Il sistema strutturale di allora non era ancora a cerchi interconnessi ma piramidale, vi erano ancora i “partiti” ossia raggruppamenti politici tenuti a rappresentare il popolo, nonostante la loro stessa impostazione di fondo fosse incompatibile a tal fine, poiché si pretendeva di potersi coalizzare sulla base di una ideologia comune, non tenendo conto delle tante sfumature di pensiero dei suoi componenti.

Piuttosto di concentrarsi a realizzare scopi comuni mirati utilizzando tutte le idee disponibili armonizzandole, si tentava di convergere in massa a dogmatiche ideologie stagnanti.

Il cuore del problema principale delle democrazie non erano tanto i valori di base, già emersi, quanto la non corrispondenza ad essi a livello strutturale e culturale, uno per tutti, il sistema elettorale che imbarcava acqua da troppe falle per poter rimanere a galla.

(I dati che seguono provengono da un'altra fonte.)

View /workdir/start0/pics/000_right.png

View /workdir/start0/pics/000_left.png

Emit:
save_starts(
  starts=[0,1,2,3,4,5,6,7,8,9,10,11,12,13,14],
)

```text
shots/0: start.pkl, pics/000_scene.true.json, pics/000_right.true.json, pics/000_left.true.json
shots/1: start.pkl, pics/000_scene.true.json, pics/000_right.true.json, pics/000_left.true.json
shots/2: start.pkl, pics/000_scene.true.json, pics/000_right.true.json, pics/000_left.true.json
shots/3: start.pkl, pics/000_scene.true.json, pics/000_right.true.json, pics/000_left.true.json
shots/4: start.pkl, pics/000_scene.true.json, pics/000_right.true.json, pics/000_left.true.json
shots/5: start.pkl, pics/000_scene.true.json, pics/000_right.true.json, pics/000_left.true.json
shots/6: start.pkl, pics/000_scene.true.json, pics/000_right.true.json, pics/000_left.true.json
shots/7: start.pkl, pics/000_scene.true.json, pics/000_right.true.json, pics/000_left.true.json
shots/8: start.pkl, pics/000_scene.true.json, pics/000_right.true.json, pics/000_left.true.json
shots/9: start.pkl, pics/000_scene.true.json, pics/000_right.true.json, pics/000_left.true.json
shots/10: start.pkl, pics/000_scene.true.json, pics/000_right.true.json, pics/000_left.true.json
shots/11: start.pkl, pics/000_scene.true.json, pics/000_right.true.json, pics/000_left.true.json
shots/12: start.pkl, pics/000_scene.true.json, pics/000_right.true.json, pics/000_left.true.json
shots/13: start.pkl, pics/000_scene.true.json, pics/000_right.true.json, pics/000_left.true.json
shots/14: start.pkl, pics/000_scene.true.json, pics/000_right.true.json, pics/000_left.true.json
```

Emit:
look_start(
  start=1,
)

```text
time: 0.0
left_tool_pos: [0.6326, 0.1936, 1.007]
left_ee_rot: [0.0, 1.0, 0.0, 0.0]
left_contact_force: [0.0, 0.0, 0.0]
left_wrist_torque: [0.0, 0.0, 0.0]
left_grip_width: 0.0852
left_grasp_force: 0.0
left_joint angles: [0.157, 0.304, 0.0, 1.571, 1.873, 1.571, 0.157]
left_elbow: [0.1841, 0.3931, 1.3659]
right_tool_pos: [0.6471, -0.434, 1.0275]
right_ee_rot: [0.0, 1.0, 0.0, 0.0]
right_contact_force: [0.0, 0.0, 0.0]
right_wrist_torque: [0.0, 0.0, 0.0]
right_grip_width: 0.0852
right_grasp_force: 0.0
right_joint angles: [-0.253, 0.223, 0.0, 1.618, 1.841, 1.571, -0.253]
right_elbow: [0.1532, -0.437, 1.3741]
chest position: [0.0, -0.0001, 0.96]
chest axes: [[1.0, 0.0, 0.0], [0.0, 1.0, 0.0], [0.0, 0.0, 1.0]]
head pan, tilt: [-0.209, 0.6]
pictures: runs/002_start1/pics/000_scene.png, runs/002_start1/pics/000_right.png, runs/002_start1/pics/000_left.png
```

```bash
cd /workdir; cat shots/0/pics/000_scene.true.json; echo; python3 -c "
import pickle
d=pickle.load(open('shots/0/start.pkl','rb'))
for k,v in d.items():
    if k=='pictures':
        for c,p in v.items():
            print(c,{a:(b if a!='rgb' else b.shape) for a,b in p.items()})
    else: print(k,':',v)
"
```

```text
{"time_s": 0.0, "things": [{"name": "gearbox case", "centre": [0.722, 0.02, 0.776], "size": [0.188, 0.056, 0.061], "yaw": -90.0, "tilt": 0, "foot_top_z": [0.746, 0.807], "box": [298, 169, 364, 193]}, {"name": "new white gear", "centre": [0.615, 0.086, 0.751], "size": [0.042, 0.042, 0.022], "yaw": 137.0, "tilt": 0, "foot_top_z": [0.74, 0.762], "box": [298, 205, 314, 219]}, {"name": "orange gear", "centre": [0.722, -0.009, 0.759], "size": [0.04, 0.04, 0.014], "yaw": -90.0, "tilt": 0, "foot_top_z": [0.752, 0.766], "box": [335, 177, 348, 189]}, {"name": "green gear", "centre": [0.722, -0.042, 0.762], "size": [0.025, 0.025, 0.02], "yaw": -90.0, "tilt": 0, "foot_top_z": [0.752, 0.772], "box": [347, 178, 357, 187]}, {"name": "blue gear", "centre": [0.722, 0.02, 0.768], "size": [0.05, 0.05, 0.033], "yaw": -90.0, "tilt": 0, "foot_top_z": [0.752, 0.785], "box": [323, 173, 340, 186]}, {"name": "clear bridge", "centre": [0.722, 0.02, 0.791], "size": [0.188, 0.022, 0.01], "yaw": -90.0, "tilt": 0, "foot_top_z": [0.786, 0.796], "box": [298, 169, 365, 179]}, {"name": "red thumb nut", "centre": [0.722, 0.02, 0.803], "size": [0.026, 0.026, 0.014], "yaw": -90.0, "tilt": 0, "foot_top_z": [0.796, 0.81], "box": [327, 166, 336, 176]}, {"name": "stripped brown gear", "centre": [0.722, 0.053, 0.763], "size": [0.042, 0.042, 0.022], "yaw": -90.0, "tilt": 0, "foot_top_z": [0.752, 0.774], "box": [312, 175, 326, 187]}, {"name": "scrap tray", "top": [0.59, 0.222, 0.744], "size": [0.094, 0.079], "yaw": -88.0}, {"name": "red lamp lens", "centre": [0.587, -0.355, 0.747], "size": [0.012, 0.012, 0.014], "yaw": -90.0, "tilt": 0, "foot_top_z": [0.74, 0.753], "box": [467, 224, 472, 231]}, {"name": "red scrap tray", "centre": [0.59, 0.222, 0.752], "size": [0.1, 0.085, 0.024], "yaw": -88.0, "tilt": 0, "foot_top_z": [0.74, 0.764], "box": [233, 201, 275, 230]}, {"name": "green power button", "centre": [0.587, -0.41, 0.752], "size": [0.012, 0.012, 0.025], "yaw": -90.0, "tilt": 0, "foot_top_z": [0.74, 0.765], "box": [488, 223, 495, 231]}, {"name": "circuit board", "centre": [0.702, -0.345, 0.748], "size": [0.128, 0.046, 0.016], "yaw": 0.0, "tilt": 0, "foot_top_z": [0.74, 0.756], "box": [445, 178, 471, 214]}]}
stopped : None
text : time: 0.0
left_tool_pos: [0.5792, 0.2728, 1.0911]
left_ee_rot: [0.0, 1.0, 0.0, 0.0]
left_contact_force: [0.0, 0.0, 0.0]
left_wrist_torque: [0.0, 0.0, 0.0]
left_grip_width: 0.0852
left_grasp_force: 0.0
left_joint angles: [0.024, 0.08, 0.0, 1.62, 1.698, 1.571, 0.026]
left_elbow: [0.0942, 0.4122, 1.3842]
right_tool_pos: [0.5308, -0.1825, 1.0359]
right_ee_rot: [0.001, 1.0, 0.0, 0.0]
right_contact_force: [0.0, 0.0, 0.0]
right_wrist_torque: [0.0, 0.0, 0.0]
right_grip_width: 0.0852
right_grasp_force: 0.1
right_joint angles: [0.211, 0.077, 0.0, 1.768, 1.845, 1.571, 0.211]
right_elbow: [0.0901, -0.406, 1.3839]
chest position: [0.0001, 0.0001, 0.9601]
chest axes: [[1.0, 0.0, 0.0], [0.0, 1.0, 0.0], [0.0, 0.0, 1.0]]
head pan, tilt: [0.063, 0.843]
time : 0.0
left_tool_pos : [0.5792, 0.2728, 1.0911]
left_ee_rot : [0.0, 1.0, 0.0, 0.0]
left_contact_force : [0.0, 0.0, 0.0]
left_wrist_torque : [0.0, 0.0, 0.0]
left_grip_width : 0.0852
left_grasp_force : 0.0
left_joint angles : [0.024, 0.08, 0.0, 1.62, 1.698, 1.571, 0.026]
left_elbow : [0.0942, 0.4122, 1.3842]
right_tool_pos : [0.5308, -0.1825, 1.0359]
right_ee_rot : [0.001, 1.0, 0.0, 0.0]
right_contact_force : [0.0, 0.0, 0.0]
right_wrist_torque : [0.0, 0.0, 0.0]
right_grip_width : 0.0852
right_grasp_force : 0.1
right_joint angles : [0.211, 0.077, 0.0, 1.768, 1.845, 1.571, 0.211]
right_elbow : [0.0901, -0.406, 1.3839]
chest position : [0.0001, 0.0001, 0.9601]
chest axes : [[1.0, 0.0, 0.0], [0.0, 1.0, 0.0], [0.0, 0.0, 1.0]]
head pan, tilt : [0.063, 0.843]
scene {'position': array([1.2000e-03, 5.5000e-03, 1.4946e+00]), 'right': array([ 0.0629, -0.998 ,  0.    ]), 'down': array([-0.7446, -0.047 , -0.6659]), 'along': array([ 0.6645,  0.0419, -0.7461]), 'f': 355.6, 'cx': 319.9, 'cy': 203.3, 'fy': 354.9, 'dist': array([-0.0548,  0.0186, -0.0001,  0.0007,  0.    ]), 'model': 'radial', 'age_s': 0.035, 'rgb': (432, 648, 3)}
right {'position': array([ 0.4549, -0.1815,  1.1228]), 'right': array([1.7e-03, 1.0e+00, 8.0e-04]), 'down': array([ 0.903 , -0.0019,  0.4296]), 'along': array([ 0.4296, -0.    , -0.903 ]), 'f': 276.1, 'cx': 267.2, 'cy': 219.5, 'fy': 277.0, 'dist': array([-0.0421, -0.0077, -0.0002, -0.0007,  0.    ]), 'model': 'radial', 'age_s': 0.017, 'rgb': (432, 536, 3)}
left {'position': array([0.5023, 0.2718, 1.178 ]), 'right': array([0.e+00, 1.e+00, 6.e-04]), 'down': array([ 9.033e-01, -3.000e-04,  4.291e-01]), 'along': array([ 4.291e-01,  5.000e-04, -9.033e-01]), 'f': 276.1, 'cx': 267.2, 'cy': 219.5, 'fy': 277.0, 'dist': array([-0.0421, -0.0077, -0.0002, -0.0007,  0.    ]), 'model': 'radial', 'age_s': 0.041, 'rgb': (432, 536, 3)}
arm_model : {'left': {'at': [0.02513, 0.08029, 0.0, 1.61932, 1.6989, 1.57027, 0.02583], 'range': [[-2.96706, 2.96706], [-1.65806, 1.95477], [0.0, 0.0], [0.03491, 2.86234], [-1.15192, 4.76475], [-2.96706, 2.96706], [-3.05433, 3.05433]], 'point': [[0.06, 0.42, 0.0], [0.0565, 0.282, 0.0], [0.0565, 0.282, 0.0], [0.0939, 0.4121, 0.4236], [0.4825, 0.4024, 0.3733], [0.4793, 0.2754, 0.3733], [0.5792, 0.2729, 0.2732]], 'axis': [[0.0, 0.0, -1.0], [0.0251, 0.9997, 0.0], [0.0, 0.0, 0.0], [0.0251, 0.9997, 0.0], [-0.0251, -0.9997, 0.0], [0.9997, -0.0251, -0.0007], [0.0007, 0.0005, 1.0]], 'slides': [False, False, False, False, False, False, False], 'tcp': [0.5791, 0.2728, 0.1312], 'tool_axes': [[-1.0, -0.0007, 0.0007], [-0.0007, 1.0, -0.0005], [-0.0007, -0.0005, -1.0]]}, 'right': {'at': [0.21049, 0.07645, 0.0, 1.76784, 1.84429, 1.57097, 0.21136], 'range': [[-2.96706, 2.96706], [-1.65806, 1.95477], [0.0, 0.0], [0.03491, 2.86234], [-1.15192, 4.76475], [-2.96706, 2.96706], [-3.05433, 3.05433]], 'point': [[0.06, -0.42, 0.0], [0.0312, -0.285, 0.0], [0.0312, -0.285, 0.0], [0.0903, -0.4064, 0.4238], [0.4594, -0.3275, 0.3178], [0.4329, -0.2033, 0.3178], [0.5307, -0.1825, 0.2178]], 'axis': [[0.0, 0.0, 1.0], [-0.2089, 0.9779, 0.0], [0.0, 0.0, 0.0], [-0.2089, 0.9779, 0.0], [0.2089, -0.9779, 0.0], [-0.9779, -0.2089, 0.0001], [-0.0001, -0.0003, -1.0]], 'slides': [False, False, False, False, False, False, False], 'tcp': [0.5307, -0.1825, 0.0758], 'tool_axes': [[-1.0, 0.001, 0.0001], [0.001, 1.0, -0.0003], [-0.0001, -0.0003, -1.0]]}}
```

Nelle votazioni non ci si basava sull’assenso ma sul consenso e si utilizzava la logica del prevalere della maggioranza numerica a discapito delle minoranze.
Si considerava normale che ci fossero vincitori e vinti. Non si riusciva a realizzare un sistema decisionale inclusivo ed efficiente implementando con metodi trasparenti ed efficaci come quello fornito dalla sociocrazia o integrando le democrazie ispirandosi all’etica politica della omnicrazia.

  • Sociocrazia: approccio sistemico inclusivo che guarda all’organizzazione e al processo decisionale, formata da cerchi collegati tra loro dove ogni voce viene ascoltata.
  • Omnicrazia: potere dal basso e di tutti. Con forte connotazioni etiche, deve essere intesa come una più avanzata e più aperta democrazia; in essa tutti devono poter partecipare alla discussione pubblica, senza distinzioni.

Il 2025 fu l’anno della sveglia delle coscienze..

Giunta fino sulla soglia dell’oblio, l’umanità si era imbarcata in una via senza ritorno. Ogni stato, anche i più pacifici, avevano aumentato a dismisura gli investimenti militari.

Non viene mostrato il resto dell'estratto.